Shortly thereafter, he also filed an affidavit of service on some defendants; however, it
appeared from this filing that Plaintiff attempted service by certified mail without any
signature requirement. The Court issued an order denying the motion to proceed in forma
pauperis without prejudice, noting that Plaintiff’s application contained insufficient and
unclear information about his finances. The order gave Plaintiff the opportunity to file an
amended application with clearer financial information and noted that if the application
were then granted, the Court would review and potentially dismiss the complaint under
28 U.S.C. § 1915(e)(2)(B).

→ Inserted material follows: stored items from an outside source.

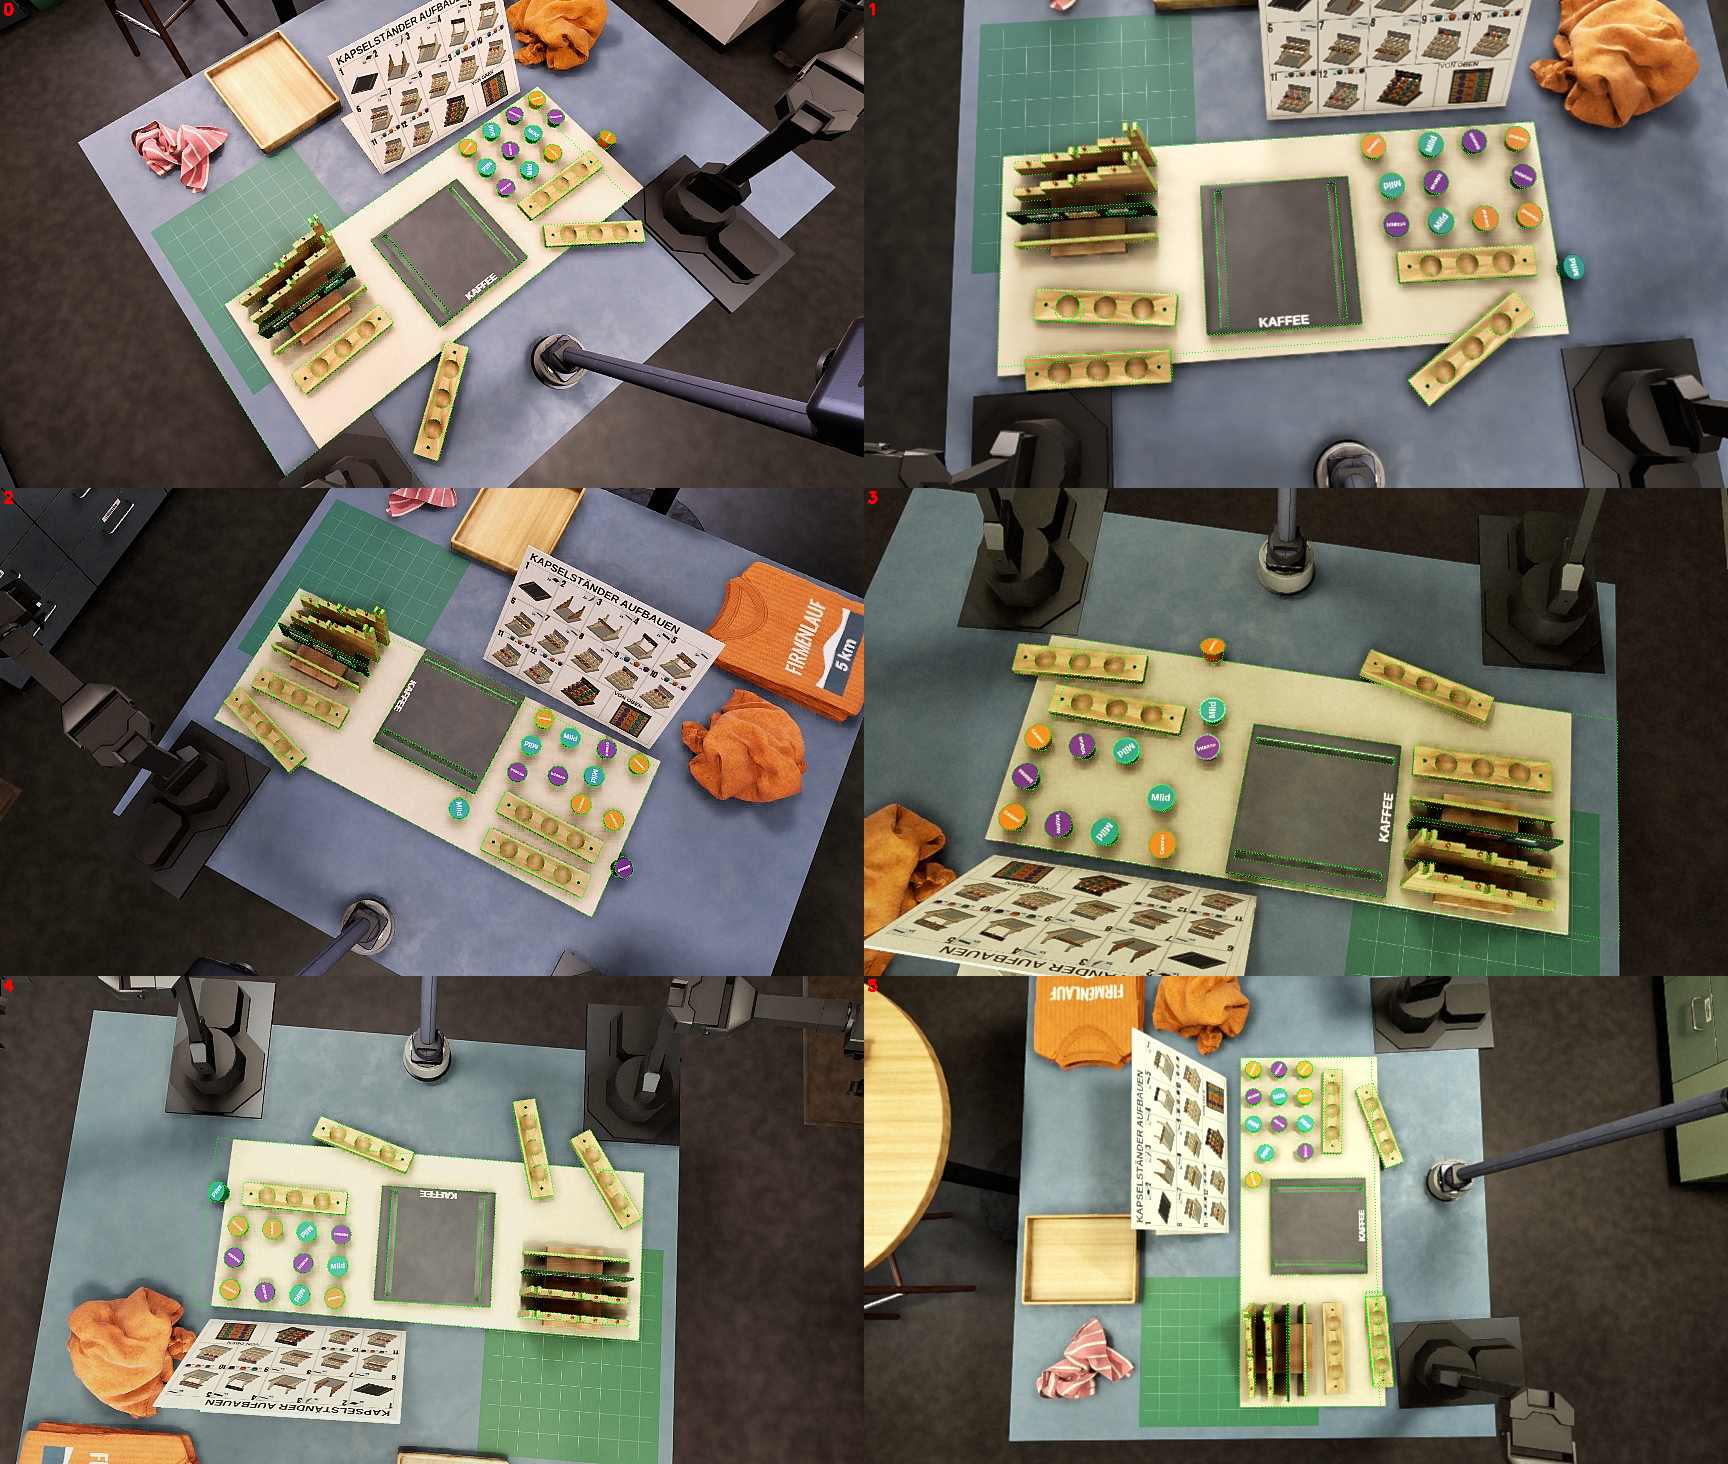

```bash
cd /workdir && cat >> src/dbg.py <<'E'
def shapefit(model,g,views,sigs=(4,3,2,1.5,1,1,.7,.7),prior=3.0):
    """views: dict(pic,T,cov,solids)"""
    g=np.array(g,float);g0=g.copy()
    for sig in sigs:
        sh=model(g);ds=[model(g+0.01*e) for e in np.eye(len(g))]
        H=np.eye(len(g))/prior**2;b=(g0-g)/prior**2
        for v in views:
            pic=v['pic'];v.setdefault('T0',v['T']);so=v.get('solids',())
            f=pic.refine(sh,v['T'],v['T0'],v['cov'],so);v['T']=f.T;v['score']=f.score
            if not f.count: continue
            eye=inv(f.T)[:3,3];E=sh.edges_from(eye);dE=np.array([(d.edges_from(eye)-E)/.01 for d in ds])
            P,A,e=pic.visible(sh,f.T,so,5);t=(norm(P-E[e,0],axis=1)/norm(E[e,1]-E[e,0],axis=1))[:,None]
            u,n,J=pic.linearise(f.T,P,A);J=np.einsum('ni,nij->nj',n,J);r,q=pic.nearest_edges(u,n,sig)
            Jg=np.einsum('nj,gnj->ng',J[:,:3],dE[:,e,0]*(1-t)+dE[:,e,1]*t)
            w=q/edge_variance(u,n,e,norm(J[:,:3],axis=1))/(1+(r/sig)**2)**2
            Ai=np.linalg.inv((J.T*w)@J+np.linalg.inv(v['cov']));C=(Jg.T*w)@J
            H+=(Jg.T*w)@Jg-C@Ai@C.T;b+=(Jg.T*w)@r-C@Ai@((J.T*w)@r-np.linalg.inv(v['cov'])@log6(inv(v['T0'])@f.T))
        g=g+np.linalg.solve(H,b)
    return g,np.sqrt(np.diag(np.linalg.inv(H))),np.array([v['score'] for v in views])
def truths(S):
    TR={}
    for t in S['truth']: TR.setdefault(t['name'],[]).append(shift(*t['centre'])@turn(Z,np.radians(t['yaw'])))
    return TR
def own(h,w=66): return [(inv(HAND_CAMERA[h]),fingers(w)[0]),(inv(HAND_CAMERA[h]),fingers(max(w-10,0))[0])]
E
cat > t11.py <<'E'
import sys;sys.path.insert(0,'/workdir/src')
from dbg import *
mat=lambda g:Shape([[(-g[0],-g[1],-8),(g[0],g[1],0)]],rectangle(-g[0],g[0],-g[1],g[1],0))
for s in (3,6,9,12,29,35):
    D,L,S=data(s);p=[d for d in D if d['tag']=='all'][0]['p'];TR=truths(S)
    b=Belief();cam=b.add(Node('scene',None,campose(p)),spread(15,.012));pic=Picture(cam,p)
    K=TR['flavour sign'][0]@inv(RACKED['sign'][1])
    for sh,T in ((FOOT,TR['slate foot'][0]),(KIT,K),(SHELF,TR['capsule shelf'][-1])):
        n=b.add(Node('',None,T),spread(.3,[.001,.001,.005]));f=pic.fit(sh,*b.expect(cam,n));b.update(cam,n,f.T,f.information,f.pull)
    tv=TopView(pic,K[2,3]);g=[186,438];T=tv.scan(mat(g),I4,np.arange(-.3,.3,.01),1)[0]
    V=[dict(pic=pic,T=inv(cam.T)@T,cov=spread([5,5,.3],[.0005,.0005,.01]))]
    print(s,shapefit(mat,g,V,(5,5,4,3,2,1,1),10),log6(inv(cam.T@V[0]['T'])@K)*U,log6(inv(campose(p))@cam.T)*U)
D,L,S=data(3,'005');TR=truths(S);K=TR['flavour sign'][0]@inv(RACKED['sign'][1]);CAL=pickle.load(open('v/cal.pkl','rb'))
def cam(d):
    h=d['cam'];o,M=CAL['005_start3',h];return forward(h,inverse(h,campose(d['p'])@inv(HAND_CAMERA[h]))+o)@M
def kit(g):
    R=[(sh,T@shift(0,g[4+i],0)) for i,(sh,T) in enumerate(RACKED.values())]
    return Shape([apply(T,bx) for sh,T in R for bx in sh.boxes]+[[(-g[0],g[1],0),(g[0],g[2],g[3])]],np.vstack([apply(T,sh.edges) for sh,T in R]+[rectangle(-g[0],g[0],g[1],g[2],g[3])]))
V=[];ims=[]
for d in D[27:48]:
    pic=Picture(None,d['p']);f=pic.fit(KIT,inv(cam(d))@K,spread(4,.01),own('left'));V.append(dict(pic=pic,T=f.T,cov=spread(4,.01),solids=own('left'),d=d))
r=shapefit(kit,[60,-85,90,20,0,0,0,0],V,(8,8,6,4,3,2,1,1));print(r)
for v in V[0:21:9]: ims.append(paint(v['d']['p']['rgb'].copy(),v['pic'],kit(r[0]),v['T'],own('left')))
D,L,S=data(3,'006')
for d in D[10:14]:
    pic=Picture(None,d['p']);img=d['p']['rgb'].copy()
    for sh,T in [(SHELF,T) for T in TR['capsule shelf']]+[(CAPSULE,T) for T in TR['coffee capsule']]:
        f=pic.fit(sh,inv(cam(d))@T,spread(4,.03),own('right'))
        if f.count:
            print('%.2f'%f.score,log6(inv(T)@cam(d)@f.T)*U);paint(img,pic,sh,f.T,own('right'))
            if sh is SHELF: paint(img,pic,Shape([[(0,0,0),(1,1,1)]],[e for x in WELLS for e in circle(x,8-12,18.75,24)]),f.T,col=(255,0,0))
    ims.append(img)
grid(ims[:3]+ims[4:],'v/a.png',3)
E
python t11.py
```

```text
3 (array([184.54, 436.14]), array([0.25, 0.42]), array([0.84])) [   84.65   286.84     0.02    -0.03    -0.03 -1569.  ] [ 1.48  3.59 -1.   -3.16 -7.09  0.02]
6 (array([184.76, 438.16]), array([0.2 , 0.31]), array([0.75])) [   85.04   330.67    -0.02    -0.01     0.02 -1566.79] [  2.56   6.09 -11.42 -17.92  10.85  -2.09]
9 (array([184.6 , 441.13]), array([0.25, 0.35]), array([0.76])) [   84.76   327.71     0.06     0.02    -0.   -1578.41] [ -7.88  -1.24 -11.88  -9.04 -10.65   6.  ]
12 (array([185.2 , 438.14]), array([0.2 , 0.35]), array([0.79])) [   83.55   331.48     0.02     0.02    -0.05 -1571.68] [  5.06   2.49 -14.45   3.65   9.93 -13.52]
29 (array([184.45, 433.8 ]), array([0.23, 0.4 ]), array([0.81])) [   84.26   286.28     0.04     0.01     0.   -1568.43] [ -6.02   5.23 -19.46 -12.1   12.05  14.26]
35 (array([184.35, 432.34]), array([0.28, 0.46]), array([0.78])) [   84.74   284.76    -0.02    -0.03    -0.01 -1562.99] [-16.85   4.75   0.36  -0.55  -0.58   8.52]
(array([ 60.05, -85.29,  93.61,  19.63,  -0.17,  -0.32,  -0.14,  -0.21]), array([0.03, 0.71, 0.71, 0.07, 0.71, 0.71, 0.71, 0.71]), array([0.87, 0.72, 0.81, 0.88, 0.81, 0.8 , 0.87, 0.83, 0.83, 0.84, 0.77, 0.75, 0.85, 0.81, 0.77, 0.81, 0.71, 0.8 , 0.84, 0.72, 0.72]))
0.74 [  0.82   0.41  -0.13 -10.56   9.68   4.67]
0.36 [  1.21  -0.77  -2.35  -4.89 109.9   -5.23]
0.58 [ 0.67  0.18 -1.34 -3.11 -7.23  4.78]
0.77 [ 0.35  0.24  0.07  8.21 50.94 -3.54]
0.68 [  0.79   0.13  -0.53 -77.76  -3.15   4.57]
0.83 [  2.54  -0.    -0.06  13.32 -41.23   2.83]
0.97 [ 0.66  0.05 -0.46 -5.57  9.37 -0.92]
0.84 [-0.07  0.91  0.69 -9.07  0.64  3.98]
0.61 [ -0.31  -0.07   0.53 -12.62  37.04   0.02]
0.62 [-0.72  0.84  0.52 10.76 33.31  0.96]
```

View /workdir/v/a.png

Finally, the order held off the deadline for service until
resolution of the in forma pauperis issue and reminded Plaintiff that service by mail is
only effective with the signature of the defendant or an authorized agent, and then only
for out-of-state defendants, and that any service requires that defendants receive copies of
Plaintiff then filed a narrative statement with some further explanation of his
financial situation; it also discussed service of the complaint. Attachments to that
statement continued to indicate that Plaintiff has sent mailings to numerous defendants
without requiring signatures from the recipients (there is also no certainty as to what was
included in those mailings, and there may be other service deficiencies). Plaintiff
followed that statement with a request for entry of default regarding twenty-six
defendants upon whom he claims proper service by certified mail (the letter also asks for
the Court to order various records and files). Finally, Plaintiff filed a motion for default
judgment against “defendants”; whether he refers to all defendants or only those specified
in his previous request for entry of default is unclear.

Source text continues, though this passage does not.